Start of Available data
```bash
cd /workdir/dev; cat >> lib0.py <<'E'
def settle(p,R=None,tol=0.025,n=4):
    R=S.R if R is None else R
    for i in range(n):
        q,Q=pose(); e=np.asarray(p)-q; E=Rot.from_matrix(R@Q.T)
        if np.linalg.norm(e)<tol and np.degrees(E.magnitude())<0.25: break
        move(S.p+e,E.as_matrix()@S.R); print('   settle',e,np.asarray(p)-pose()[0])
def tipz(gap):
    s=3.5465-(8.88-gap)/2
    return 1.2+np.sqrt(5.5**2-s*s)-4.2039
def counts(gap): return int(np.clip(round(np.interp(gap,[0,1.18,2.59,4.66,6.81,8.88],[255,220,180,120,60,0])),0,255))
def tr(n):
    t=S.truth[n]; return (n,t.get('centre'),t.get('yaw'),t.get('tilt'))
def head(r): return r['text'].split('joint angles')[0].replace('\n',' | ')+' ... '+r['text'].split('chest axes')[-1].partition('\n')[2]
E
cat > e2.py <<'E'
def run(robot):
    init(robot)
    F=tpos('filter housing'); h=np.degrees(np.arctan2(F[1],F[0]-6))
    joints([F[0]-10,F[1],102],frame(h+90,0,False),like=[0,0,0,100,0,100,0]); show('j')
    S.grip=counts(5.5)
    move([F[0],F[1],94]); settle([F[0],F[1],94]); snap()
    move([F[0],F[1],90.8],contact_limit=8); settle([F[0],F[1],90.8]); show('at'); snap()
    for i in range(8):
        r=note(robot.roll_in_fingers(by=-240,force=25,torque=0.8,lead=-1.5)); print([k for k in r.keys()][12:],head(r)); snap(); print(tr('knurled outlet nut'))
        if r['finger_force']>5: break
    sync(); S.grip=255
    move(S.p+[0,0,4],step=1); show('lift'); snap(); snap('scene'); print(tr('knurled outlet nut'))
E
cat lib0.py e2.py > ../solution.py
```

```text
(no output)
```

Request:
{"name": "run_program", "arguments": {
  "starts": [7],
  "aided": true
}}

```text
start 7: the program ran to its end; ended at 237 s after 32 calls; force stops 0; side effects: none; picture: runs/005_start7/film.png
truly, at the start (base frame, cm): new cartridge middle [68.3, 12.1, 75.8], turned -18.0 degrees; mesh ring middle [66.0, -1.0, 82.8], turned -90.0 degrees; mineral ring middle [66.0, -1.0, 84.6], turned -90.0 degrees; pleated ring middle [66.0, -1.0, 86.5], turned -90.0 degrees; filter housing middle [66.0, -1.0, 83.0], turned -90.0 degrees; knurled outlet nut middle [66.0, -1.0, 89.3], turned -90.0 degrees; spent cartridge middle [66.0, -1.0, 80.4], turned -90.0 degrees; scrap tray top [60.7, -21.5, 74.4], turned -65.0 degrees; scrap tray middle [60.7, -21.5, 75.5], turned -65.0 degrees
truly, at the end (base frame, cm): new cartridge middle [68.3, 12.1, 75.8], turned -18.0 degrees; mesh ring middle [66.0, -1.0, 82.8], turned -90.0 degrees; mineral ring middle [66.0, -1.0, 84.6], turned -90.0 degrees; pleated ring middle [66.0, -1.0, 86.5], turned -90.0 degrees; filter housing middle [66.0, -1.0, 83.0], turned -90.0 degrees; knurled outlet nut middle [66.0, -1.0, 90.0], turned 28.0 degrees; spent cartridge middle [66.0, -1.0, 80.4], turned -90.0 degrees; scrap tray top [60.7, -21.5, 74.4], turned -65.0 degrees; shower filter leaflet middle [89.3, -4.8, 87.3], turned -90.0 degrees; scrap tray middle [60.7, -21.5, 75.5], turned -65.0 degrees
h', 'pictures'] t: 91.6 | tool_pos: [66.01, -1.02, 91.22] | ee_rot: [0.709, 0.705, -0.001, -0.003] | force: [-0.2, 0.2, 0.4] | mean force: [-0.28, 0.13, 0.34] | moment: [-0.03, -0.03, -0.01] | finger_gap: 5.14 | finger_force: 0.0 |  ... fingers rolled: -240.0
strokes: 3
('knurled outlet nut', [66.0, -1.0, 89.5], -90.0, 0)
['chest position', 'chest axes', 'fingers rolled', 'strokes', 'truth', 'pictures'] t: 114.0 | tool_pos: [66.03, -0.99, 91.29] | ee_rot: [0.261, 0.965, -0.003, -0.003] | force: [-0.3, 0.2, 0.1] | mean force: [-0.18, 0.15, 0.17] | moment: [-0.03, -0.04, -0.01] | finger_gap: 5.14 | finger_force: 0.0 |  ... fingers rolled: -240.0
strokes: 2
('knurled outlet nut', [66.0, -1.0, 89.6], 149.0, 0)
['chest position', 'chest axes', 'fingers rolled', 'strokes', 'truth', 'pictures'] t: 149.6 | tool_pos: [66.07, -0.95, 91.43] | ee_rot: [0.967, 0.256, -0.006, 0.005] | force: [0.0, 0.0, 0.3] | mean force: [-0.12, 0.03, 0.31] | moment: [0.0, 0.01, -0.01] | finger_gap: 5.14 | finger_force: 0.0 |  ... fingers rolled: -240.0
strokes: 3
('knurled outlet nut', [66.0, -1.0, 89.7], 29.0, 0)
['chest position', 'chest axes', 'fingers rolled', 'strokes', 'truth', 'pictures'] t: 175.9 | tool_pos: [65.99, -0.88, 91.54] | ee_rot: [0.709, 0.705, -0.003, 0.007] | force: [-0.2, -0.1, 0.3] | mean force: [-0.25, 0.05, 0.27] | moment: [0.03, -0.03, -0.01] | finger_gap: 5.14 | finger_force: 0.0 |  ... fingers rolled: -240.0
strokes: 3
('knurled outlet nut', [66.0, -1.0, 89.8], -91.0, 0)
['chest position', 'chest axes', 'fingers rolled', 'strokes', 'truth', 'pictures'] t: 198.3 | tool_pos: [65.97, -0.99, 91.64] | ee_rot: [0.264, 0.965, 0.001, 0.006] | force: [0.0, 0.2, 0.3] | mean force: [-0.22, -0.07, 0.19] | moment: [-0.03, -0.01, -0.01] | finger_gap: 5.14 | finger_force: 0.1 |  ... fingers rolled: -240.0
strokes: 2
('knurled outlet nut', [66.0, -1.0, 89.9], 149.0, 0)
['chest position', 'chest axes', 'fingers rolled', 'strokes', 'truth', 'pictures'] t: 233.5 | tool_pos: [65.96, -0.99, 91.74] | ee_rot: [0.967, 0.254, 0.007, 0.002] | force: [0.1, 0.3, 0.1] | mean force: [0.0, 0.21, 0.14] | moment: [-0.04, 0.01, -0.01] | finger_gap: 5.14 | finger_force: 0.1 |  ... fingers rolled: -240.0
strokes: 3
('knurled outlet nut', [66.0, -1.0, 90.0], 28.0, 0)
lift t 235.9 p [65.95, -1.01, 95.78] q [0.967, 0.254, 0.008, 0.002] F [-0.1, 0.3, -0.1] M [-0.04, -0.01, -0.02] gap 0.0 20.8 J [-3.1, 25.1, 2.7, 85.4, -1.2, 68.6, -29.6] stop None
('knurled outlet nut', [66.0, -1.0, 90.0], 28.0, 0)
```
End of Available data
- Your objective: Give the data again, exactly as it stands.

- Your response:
```bash
cd /workdir/dev; cat >> lib0.py <<'E'
def settle(p,R=None,tol=0.025,n=4):
    R=S.R if R is None else R
    for i in range(n):
        q,Q=pose(); e=np.asarray(p)-q; E=Rot.from_matrix(R@Q.T)
        if np.linalg.norm(e)<tol and np.degrees(E.magnitude())<0.25: break
        move(S.p+e,E.as_matrix()@S.R); print('   settle',e,np.asarray(p)-pose()[0])
def tipz(gap):
    s=3.5465-(8.88-gap)/2
    return 1.2+np.sqrt(5.5**2-s*s)-4.2039
def counts(gap): return int(np.clip(round(np.interp(gap,[0,1.18,2.59,4.66,6.81,8.88],[255,220,180,120,60,0])),0,255))
def tr(n):
    t=S.truth[n]; return (n,t.get('centre'),t.get('yaw'),t.get('tilt'))
def head(r): return r['text'].split('joint angles')[0].replace('\n',' | ')+' ... '+r['text'].split('chest axes')[-1].partition('\n')[2]
E
cat > e2.py <<'E'
def run(robot):
    init(robot)
    F=tpos('filter housing'); h=np.degrees(np.arctan2(F[1],F[0]-6))
    joints([F[0]-10,F[1],102],frame(h+90,0,False),like=[0,0,0,100,0,100,0]); show('j')
    S.grip=counts(5.5)
    move([F[0],F[1],94]); settle([F[0],F[1],94]); snap()
    move([F[0],F[1],90.8],contact_limit=8); settle([F[0],F[1],90.8]); show('at'); snap()
    for i in range(8):
        r=note(robot.roll_in_fingers(by=-240,force=25,torque=0.8,lead=-1.5)); print([k for k in r.keys()][12:],head(r)); snap(); print(tr('knurled outlet nut'))
        if r['finger_force']>5: break
    sync(); S.grip=255
    move(S.p+[0,0,4],step=1); show('lift'); snap(); snap('scene'); print(tr('knurled outlet nut'))
E
cat lib0.py e2.py > ../solution.py
```

```text
(no output)
```

Request:
{"name": "run_program", "arguments": {
  "starts": [7],
  "aided": true
}}

```text
start 7: the program ran to its end; ended at 237 s after 32 calls; force stops 0; side effects: none; picture: runs/005_start7/film.png
truly, at the start (base frame, cm): new cartridge middle [68.3, 12.1, 75.8], turned -18.0 degrees; mesh ring middle [66.0, -1.0, 82.8], turned -90.0 degrees; mineral ring middle [66.0, -1.0, 84.6], turned -90.0 degrees; pleated ring middle [66.0, -1.0, 86.5], turned -90.0 degrees; filter housing middle [66.0, -1.0, 83.0], turned -90.0 degrees; knurled outlet nut middle [66.0, -1.0, 89.3], turned -90.0 degrees; spent cartridge middle [66.0, -1.0, 80.4], turned -90.0 degrees; scrap tray top [60.7, -21.5, 74.4], turned -65.0 degrees; scrap tray middle [60.7, -21.5, 75.5], turned -65.0 degrees
truly, at the end (base frame, cm): new cartridge middle [68.3, 12.1, 75.8], turned -18.0 degrees; mesh ring middle [66.0, -1.0, 82.8], turned -90.0 degrees; mineral ring middle [66.0, -1.0, 84.6], turned -90.0 degrees; pleated ring middle [66.0, -1.0, 86.5], turned -90.0 degrees; filter housing middle [66.0, -1.0, 83.0], turned -90.0 degrees; knurled outlet nut middle [66.0, -1.0, 90.0], turned 28.0 degrees; spent cartridge middle [66.0, -1.0, 80.4], turned -90.0 degrees; scrap tray top [60.7, -21.5, 74.4], turned -65.0 degrees; shower filter leaflet middle [89.3, -4.8, 87.3], turned -90.0 degrees; scrap tray middle [60.7, -21.5, 75.5], turned -65.0 degrees
h', 'pictures'] t: 91.6 | tool_pos: [66.01, -1.02, 91.22] | ee_rot: [0.709, 0.705, -0.001, -0.003] | force: [-0.2, 0.2, 0.4] | mean force: [-0.28, 0.13, 0.34] | moment: [-0.03, -0.03, -0.01] | finger_gap: 5.14 | finger_force: 0.0 |  ... fingers rolled: -240.0
strokes: 3
('knurled outlet nut', [66.0, -1.0, 89.5], -90.0, 0)
['chest position', 'chest axes', 'fingers rolled', 'strokes', 'truth', 'pictures'] t: 114.0 | tool_pos: [66.03, -0.99, 91.29] | ee_rot: [0.261, 0.965, -0.003, -0.003] | force: [-0.3, 0.2, 0.1] | mean force: [-0.18, 0.15, 0.17] | moment: [-0.03, -0.04, -0.01] | finger_gap: 5.14 | finger_force: 0.0 |  ... fingers rolled: -240.0
strokes: 2
('knurled outlet nut', [66.0, -1.0, 89.6], 149.0, 0)
['chest position', 'chest axes', 'fingers rolled', 'strokes', 'truth', 'pictures'] t: 149.6 | tool_pos: [66.07, -0.95, 91.43] | ee_rot: [0.967, 0.256, -0.006, 0.005] | force: [0.0, 0.0, 0.3] | mean force: [-0.12, 0.03, 0.31] | moment: [0.0, 0.01, -0.01] | finger_gap: 5.14 | finger_force: 0.0 |  ... fingers rolled: -240.0
strokes: 3
('knurled outlet nut', [66.0, -1.0, 89.7], 29.0, 0)
['chest position', 'chest axes', 'fingers rolled', 'strokes', 'truth', 'pictures'] t: 175.9 | tool_pos: [65.99, -0.88, 91.54] | ee_rot: [0.709, 0.705, -0.003, 0.007] | force: [-0.2, -0.1, 0.3] | mean force: [-0.25, 0.05, 0.27] | moment: [0.03, -0.03, -0.01] | finger_gap: 5.14 | finger_force: 0.0 |  ... fingers rolled: -240.0
strokes: 3
('knurled outlet nut', [66.0, -1.0, 89.8], -91.0, 0)
['chest position', 'chest axes', 'fingers rolled', 'strokes', 'truth', 'pictures'] t: 198.3 | tool_pos: [65.97, -0.99, 91.64] | ee_rot: [0.264, 0.965, 0.001, 0.006] | force: [0.0, 0.2, 0.3] | mean force: [-0.22, -0.07, 0.19] | moment: [-0.03, -0.01, -0.01] | finger_gap: 5.14 | finger_force: 0.1 |  ... fingers rolled: -240.0
strokes: 2
('knurled outlet nut', [66.0, -1.0, 89.9], 149.0, 0)
['chest position', 'chest axes', 'fingers rolled', 'strokes', 'truth', 'pictures'] t: 233.5 | tool_pos: [65.96, -0.99, 91.74] | ee_rot: [0.967, 0.254, 0.007, 0.002] | force: [0.1, 0.3, 0.1] | mean force: [0.0, 0.21, 0.14] | moment: [-0.04, 0.01, -0.01] | finger_gap: 5.14 | finger_force: 0.1 |  ... fingers rolled: -240.0
strokes: 3
('knurled outlet nut', [66.0, -1.0, 90.0], 28.0, 0)
lift t 235.9 p [65.95, -1.01, 95.78] q [0.967, 0.254, 0.008, 0.002] F [-0.1, 0.3, -0.1] M [-0.04, -0.01, -0.02] gap 0.0 20.8 J [-3.1, 25.1, 2.7, 85.4, -1.2, 68.6, -29.6] stop None
('knurled outlet nut', [66.0, -1.0, 90.0], 28.0, 0)
```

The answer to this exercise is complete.